The Underground Legacy of Shockoe Bottom in Richmond, Virginia
Richmond’s Shockoe Bottom district in 2013
Just east of downtown Richmond, Va., on the banks of the James River, you’ll find a historic neighborhood of national importance: Shockoe Bottom. From the 1830s through the Civil War, the area was the site of one of the largest slave trades in the United States, second only to New Orleans.
The infamous Goodwin’s Jail, a holding place for the real-life Solomon Northup (whose experiences were chronicled in the Oscar-winning movie "12 Years a Slave") was in Shockoe Bottom, and so was another major holding center for enslaved people, Lumpkin’s Jail. Factories, law offices, auction houses, and more jails, all centered on the slave trade, also filled the district.
In 2008, an excavation of Lumpkin’s Jail revealed an unexpectedly rich trove of artifacts -- preserved buildings, clothing, ceramics, and more -- that archaeologists believe is only the beginning. The moist soil in Shockoe Bottom had stopped the growth of harmful bacteria, resulting in remarkably intact items.
“This is a once-in-a-lifetime opportunity to explore the area and find out things we don’t know,” says Kim Allen, a cultural anthropologist and co-founder of RVArchaeology, a nonprofit advocate for Shockoe Bottom.
Located on the banks of the James River, the neighborhood was once the site of the nation’s second-largest slave trade.
Now, though, Mayor Dwight Jones and a public-private group called Revitalize RVA have introduced a plan to redevelop eight blocks of Shockoe Bottom, with a minor league baseball stadium as the linchpin, as well as a Hyatt hotel and a Kroger grocery store. The mixed-use project would destroy the area’s significant archaeological resources, many of which currently lie under asphalt-paved parking lots. It also would eliminate the above-ground street grid that’s remained the same since the days of slavery.
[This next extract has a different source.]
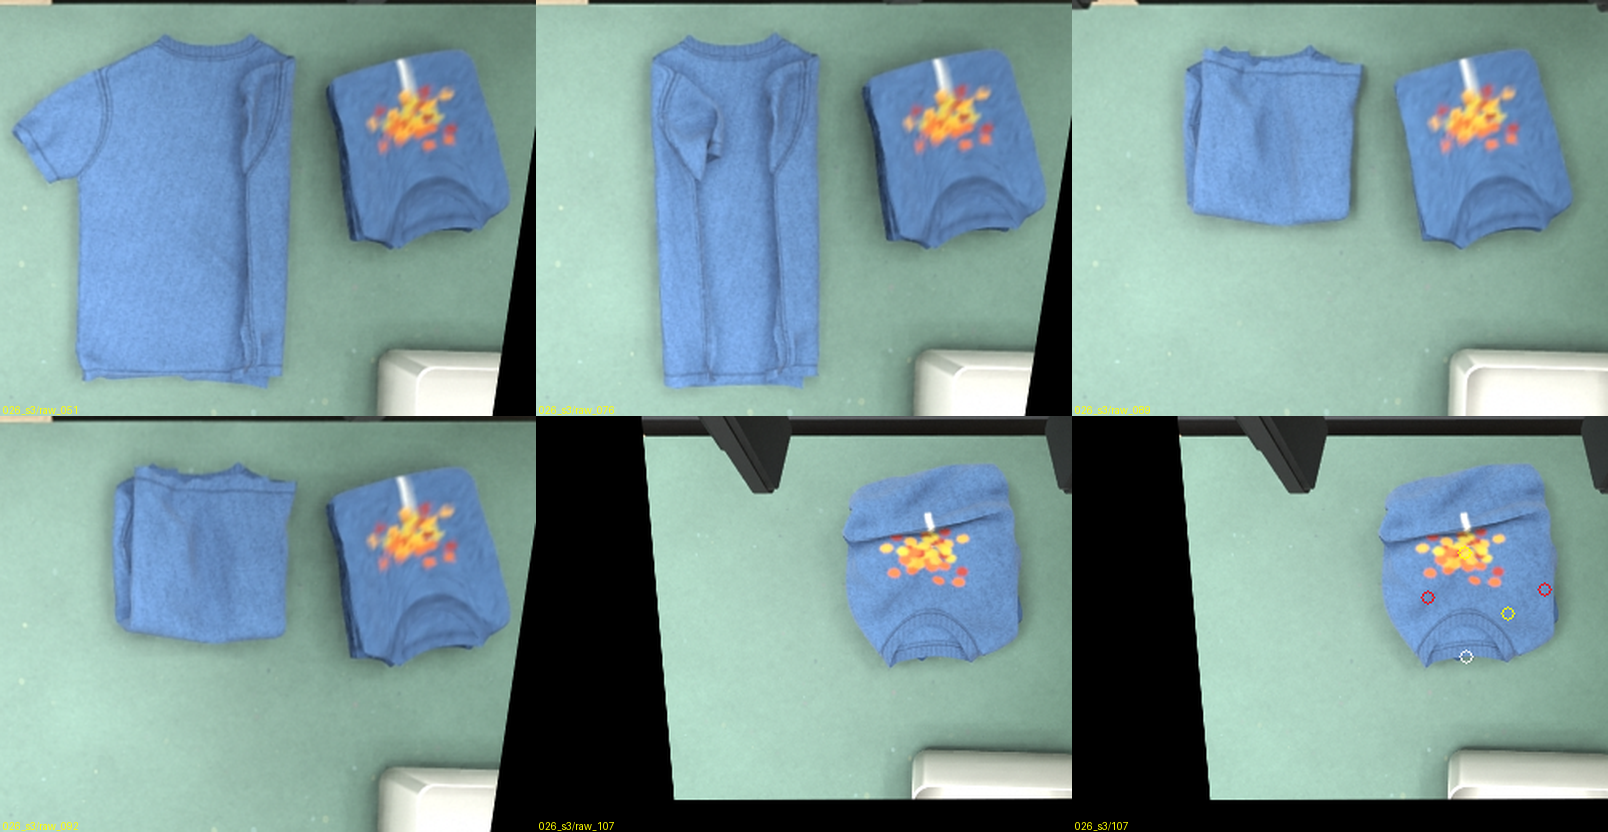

While Revitalize RVA promises to create a slavery heritage site nearby, advocates for preservation argue that it won’t make up for the loss of these eight blocks of history. The proposal represents “the abject destruction of these resources before we get to them,” says Ana Edwards, a local artist and chair of the nonprofit Defenders' Sacred Ground Project.
Adds Elizabeth Kostelny of Preservation Virginia: “The way the mayor’s plan is sketched out would destroy the streetscape, the context of the slave trade. There is value in being able to maintain that context.”
Opponents of the stadium plan also question the appropriateness of building a sports facility on the site of such a serious part of the nation’s past.
“Is a baseball stadium the right contrast to this place?” asks Kostelny. Shockoe Bottom preservationists aren’t against development in general there, but they want it to be more considered than the current plan, and to undergo a more public discussion.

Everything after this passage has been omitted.